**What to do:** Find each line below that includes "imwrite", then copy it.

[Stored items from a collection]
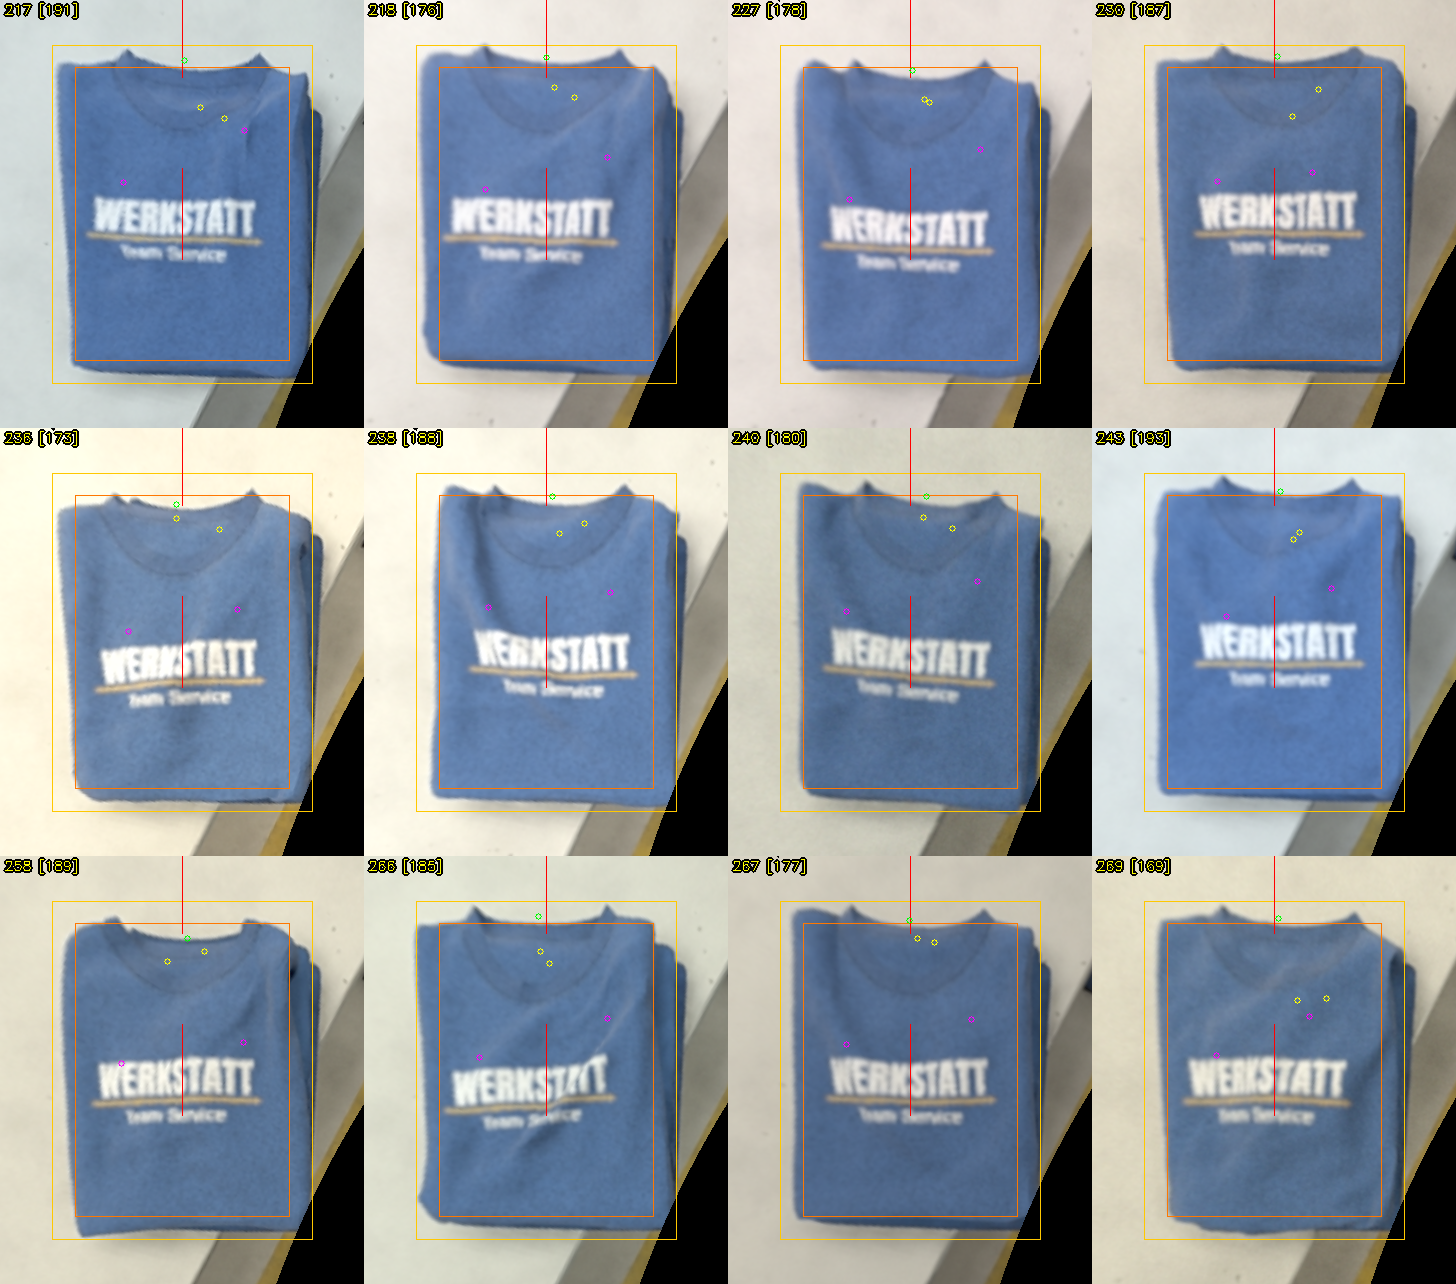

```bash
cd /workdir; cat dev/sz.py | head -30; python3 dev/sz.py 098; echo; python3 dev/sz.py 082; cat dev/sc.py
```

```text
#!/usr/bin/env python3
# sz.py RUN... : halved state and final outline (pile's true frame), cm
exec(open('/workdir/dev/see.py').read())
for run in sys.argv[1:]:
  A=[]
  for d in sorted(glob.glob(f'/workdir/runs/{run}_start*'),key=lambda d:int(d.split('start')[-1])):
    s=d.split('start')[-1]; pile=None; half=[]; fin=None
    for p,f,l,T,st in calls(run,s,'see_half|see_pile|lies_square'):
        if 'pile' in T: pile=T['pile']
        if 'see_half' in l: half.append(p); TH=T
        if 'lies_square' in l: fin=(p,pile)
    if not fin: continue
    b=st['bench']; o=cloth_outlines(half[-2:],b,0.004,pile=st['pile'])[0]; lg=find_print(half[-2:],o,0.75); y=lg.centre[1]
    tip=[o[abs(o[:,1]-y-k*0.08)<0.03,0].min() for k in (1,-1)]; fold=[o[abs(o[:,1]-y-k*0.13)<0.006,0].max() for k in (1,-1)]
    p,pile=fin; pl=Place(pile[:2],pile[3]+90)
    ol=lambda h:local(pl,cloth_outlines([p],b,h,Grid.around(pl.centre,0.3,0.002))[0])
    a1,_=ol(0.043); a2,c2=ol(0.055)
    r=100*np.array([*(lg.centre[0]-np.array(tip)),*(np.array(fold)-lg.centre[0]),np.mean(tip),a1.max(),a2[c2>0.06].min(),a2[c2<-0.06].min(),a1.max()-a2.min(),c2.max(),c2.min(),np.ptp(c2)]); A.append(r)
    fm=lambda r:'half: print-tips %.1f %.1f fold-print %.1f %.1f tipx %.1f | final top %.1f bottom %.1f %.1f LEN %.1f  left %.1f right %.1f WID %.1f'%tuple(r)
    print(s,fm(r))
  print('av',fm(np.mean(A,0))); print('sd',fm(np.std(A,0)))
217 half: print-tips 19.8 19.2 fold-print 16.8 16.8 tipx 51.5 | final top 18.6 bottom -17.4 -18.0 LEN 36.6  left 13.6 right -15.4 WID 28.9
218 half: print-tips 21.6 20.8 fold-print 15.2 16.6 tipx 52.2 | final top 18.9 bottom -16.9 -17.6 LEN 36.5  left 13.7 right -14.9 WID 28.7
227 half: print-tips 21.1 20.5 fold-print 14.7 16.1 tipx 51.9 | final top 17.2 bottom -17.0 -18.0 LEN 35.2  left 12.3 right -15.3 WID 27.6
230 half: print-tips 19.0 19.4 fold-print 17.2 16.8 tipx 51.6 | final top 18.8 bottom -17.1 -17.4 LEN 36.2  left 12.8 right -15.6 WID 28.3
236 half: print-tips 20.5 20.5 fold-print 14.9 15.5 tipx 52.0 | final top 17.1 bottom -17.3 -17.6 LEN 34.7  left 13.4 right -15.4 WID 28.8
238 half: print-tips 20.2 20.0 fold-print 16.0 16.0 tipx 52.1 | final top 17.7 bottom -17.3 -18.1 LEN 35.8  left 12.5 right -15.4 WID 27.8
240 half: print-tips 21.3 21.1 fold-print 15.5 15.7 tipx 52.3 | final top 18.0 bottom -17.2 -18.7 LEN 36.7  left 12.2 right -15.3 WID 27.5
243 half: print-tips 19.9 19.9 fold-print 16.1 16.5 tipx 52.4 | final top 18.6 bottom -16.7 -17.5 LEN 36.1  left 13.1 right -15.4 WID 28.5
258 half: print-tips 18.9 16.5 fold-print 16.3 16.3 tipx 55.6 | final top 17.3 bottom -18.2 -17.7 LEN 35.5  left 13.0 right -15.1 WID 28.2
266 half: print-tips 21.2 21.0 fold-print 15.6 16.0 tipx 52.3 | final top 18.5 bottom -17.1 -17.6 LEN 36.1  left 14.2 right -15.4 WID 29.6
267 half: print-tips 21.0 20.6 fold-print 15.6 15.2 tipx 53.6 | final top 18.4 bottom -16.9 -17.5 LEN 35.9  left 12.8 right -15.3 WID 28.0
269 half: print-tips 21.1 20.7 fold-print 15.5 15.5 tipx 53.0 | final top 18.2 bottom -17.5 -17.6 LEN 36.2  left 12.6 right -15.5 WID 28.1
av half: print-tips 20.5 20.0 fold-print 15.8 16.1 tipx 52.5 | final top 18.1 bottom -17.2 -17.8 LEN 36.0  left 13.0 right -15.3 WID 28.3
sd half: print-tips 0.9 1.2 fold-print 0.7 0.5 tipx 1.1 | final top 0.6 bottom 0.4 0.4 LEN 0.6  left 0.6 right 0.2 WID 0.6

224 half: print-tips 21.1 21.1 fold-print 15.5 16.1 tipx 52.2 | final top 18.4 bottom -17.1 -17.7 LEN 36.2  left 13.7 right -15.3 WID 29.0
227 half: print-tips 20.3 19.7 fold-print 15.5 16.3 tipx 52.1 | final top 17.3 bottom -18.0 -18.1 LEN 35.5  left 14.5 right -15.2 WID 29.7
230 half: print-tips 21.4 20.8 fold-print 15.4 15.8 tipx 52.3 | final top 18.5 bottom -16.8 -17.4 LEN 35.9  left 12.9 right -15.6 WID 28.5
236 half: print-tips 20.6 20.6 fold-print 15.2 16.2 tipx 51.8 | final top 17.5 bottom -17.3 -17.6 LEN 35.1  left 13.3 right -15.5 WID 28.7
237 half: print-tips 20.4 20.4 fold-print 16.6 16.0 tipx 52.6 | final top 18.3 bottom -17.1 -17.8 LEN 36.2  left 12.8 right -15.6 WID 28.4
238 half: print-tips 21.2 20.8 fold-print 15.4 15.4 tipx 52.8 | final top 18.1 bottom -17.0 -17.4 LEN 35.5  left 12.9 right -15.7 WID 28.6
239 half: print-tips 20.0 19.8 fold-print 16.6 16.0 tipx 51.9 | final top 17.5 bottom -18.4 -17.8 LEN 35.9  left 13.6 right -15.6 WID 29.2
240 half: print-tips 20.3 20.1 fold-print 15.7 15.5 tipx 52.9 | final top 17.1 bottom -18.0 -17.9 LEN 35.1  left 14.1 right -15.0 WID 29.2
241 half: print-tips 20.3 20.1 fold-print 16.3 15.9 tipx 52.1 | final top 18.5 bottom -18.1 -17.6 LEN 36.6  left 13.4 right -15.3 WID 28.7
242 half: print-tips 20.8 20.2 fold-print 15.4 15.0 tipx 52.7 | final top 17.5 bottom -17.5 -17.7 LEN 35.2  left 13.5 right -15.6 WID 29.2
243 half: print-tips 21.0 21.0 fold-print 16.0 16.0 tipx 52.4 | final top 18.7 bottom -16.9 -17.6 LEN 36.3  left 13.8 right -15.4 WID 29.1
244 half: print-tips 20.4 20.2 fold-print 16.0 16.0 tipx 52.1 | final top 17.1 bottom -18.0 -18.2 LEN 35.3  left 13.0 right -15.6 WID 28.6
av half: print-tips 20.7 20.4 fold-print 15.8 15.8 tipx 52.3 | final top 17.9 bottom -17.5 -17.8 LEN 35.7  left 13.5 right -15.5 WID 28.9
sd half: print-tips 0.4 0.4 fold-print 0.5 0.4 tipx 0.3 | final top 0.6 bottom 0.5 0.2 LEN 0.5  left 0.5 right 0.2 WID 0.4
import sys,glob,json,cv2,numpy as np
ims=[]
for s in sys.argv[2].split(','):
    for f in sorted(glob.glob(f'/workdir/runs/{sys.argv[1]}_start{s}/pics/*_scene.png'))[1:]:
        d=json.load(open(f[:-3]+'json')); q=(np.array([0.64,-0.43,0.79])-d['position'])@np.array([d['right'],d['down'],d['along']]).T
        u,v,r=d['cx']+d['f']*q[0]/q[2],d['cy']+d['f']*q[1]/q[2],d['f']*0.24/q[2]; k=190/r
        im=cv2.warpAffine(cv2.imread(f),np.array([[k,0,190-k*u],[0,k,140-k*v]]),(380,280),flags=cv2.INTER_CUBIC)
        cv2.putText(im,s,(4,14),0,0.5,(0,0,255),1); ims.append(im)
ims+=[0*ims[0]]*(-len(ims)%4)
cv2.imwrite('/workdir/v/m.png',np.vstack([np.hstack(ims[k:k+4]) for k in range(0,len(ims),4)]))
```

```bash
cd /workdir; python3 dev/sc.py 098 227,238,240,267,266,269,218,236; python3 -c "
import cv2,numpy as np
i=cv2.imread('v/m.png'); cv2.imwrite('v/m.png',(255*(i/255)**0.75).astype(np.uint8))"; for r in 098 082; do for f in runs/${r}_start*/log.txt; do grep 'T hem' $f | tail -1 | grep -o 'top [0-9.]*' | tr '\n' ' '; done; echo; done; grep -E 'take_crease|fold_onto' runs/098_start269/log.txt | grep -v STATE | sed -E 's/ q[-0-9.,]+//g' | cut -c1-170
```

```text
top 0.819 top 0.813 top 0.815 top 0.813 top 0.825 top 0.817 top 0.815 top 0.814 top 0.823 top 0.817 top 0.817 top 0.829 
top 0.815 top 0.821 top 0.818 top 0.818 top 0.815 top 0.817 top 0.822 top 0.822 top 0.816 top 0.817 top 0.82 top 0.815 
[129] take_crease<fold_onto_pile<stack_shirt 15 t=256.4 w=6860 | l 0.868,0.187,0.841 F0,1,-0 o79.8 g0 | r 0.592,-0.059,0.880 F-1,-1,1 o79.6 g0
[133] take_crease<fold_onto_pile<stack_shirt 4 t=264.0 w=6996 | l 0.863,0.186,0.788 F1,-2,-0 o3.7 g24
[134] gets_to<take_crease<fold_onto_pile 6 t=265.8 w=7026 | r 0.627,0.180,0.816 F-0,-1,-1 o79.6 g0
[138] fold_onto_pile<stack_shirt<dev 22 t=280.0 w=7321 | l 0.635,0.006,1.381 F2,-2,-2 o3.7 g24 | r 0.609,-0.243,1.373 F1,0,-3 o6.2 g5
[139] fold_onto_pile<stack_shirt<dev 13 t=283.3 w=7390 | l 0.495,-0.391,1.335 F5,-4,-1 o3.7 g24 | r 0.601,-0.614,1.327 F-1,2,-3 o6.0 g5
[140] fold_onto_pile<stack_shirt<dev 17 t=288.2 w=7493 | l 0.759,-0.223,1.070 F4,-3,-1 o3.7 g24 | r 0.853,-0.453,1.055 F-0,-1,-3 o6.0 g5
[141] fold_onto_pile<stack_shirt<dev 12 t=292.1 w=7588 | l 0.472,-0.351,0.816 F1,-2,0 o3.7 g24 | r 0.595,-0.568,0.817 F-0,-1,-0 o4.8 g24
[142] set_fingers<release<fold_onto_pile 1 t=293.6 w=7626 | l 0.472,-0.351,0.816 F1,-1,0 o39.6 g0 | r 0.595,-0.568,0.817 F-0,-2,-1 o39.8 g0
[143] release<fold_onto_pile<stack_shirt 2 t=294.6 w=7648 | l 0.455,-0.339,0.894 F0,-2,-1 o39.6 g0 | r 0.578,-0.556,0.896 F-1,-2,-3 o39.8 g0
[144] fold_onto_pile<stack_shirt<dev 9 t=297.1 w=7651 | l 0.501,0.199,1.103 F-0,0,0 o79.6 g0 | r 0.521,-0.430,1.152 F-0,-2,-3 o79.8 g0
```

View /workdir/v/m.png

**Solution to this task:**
cv2.imwrite('/workdir/v/m.png',np.vstack([np.hstack(ims[k:k+4]) for k in range(0,len(ims),4)]))
i=cv2.imread('v/m.png'); cv2.imwrite('v/m.png',(255*(i/255)**0.75).astype(np.uint8))"; for r in 098 082; do for f in runs/${r}_start*/log.txt; do grep 'T hem' $f | tail -1 | grep -o 'top [0-9.]*' | tr '\n' ' '; done; echo; done; grep -E 'take_crease|fold_onto' runs/098_start269/log.txt | grep -v STATE | sed -E 's/ q[-0-9.,]+//g' | cut -c1-170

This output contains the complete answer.